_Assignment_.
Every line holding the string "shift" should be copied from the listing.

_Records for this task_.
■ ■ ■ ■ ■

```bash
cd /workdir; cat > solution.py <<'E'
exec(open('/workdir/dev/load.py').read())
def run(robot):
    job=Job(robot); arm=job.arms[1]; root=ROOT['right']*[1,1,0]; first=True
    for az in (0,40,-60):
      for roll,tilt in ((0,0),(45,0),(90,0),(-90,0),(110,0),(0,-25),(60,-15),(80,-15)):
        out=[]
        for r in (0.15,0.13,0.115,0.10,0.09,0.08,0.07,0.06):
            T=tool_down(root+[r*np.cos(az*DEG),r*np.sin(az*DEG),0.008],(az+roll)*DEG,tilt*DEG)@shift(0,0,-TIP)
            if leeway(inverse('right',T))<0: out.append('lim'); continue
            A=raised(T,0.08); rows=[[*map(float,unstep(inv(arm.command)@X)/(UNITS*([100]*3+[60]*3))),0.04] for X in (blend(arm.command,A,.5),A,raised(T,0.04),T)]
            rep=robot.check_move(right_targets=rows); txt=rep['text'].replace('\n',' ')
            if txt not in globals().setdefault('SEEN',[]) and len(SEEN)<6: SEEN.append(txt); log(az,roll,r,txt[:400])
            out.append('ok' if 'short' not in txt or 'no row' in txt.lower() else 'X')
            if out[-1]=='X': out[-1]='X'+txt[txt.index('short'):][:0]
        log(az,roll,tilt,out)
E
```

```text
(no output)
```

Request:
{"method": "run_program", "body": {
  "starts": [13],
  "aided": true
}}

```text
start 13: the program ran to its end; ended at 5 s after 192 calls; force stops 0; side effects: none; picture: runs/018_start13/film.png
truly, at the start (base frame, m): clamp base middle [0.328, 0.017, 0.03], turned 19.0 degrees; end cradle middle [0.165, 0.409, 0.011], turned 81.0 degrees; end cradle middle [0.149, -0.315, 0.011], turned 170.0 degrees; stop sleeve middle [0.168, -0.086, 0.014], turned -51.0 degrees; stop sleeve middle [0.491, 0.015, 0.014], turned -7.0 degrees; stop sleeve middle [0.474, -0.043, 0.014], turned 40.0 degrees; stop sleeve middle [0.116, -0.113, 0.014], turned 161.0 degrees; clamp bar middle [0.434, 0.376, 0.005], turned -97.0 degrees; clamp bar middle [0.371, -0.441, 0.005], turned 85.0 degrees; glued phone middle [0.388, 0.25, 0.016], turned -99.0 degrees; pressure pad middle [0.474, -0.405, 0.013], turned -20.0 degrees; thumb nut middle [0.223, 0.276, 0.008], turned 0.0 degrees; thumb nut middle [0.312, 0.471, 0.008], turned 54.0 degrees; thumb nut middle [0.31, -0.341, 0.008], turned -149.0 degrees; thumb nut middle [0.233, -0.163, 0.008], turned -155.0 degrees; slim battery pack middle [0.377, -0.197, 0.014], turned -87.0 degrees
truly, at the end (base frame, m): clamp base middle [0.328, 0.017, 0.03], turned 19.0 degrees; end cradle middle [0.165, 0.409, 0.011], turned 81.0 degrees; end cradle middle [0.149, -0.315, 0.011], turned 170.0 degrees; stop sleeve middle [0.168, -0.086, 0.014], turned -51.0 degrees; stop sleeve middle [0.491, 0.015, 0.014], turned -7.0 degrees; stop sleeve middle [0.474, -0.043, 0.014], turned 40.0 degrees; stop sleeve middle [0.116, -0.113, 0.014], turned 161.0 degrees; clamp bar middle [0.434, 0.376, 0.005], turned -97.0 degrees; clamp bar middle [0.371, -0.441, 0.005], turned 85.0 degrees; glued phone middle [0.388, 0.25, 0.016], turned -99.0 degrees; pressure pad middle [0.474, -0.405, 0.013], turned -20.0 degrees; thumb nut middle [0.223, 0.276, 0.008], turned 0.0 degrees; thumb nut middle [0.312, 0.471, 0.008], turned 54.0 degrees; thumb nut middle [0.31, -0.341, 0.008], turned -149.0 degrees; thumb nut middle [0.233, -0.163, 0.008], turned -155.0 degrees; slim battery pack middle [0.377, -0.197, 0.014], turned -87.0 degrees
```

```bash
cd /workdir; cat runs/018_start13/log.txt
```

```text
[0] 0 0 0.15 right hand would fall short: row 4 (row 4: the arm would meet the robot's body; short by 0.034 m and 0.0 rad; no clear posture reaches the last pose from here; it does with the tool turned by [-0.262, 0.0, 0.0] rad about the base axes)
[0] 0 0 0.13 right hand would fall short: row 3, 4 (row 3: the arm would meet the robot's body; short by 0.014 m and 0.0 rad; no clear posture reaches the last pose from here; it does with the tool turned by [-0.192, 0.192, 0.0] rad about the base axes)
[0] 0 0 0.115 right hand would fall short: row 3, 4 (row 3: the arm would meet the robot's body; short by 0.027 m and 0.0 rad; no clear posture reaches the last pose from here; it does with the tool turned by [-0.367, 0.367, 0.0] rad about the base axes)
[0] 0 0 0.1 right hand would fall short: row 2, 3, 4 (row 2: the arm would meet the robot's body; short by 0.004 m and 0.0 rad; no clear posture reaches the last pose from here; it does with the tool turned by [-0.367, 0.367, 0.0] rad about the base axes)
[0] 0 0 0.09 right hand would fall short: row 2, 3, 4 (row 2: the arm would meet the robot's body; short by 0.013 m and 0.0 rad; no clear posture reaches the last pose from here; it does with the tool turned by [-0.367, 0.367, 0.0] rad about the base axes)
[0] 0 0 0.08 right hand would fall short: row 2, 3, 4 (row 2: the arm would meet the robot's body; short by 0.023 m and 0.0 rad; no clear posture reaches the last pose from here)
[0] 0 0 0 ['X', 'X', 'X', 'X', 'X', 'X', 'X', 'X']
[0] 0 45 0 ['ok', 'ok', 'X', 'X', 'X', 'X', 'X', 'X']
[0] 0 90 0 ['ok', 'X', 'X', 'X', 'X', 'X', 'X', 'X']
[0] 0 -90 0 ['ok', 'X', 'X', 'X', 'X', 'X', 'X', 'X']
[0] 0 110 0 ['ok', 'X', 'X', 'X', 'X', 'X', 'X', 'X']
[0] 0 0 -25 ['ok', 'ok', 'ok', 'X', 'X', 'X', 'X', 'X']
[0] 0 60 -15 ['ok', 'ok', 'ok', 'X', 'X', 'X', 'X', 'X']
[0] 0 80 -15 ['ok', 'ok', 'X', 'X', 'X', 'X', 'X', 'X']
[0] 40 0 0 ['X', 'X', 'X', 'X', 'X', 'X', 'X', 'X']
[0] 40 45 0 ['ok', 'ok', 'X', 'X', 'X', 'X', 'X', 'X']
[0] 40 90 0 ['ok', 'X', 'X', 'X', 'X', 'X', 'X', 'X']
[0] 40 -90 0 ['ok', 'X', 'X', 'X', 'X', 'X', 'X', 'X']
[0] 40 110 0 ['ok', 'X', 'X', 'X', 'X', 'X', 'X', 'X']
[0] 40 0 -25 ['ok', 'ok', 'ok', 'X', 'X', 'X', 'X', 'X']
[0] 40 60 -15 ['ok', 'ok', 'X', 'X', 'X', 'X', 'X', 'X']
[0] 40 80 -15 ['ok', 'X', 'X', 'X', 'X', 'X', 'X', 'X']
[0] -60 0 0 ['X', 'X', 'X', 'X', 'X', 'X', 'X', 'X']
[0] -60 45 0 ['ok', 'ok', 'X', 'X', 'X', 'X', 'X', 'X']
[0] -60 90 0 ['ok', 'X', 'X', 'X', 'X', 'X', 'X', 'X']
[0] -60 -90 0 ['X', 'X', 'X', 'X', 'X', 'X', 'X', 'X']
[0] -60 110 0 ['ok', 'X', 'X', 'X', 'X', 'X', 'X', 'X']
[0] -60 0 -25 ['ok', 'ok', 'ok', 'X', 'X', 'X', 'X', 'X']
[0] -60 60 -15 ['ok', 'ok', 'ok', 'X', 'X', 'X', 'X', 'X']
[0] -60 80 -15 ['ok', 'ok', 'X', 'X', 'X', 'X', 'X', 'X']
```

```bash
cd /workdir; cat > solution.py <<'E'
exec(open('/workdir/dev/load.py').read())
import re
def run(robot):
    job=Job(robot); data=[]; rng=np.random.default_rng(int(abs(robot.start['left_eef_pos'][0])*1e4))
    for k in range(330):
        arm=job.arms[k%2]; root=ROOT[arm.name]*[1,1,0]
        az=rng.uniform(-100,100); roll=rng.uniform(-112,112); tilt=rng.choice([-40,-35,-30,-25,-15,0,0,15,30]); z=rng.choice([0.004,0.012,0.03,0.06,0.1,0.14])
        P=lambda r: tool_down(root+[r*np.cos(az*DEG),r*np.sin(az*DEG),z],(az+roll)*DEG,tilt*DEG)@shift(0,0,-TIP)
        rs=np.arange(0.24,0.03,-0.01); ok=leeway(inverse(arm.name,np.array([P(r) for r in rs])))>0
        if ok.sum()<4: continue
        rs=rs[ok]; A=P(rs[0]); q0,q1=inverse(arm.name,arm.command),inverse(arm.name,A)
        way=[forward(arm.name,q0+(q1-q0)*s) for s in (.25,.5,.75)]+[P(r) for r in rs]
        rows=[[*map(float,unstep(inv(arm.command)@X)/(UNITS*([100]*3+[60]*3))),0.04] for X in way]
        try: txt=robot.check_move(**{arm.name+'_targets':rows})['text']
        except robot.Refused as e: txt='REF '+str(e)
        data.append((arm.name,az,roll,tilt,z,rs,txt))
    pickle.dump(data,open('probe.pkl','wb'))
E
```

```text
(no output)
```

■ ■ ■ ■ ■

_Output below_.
            T=tool_down(root+[r*np.cos(az*DEG),r*np.sin(az*DEG),0.008],(az+roll)*DEG,tilt*DEG)@shift(0,0,-TIP)
        P=lambda r: tool_down(root+[r*np.cos(az*DEG),r*np.sin(az*DEG),z],(az+roll)*DEG,tilt*DEG)@shift(0,0,-TIP)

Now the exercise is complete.